Ms Pauline Hungwe, a teacher in Khartoum, experienced the sound of gunfire and bombings for the first time in her life when conflict erupted in the capital on April 15. She said stray bullets were visible shelling through walls, and she feared for her life. After a week of fighting, things worsened as dead bodies were scattered around the city. Ms Hungwe expressed concern about the traumatic experience for children who witnessed the violence.

Mrs Brenda Mutandwa-Chiswa, a teacher, and her husband were in Riyad, a suburb close to the fighting in Khartoum when the conflict erupted. They described heavy bombings, fighter jets flying over their homes, and continuous gunfire. Food became a luxury, and they had to go for extended periods without water and electricity. Mr Sydney Chiswa expressed fear and concern about skyrocketing prices and the scarcity of water due to the violence. Mrs Mutandwa-Chiswa is still traumatised by the experience.

Ambassador Emmanuel Runganga Gumbo stated that they took advantage of a temporary ceasefire to evacuate Zimbabwean nationals.

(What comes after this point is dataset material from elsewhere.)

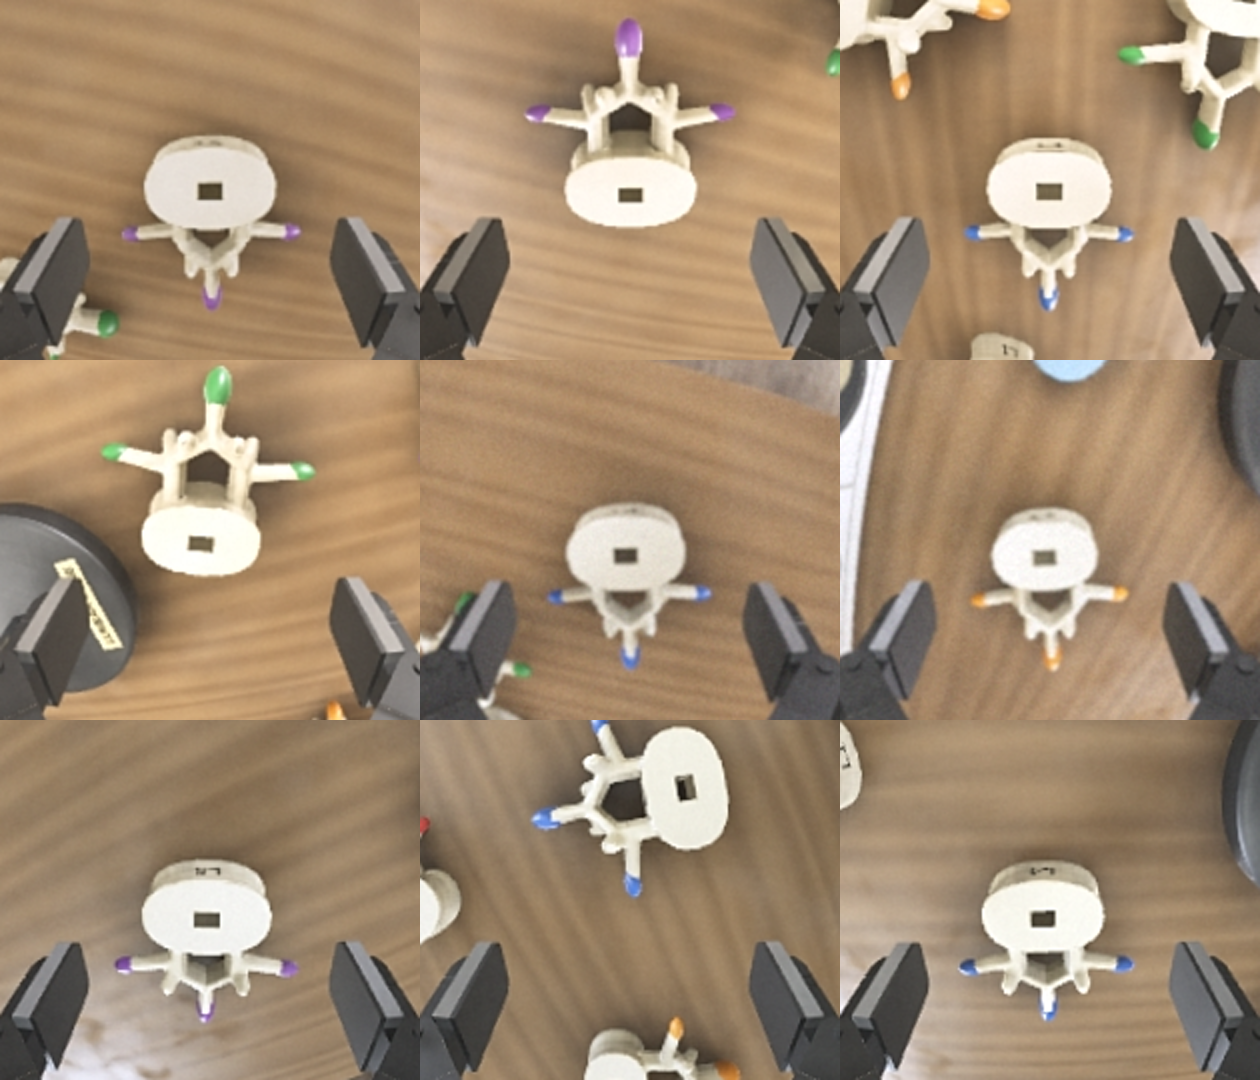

He mobilized logistics to move to the relatively safe Port Sudan, and the Zimbabwean nationals had to make their way to the embassy by 5:30 am on Sunday morning. A bus then took them to the United Nations offices to join the convoy, and all were successfully evacuated without anyone being left behind. Ambassador Gumbo has also returned home.

Fighting broke out in Khartoum in mid-April between the Sudanese army under General Abdel Fattah al-Burhan, who is considered the country’s de facto ruler, and a paramilitary group, Rapid Support Forces (RSF), led by General Mohamed Hamdan Dagalo.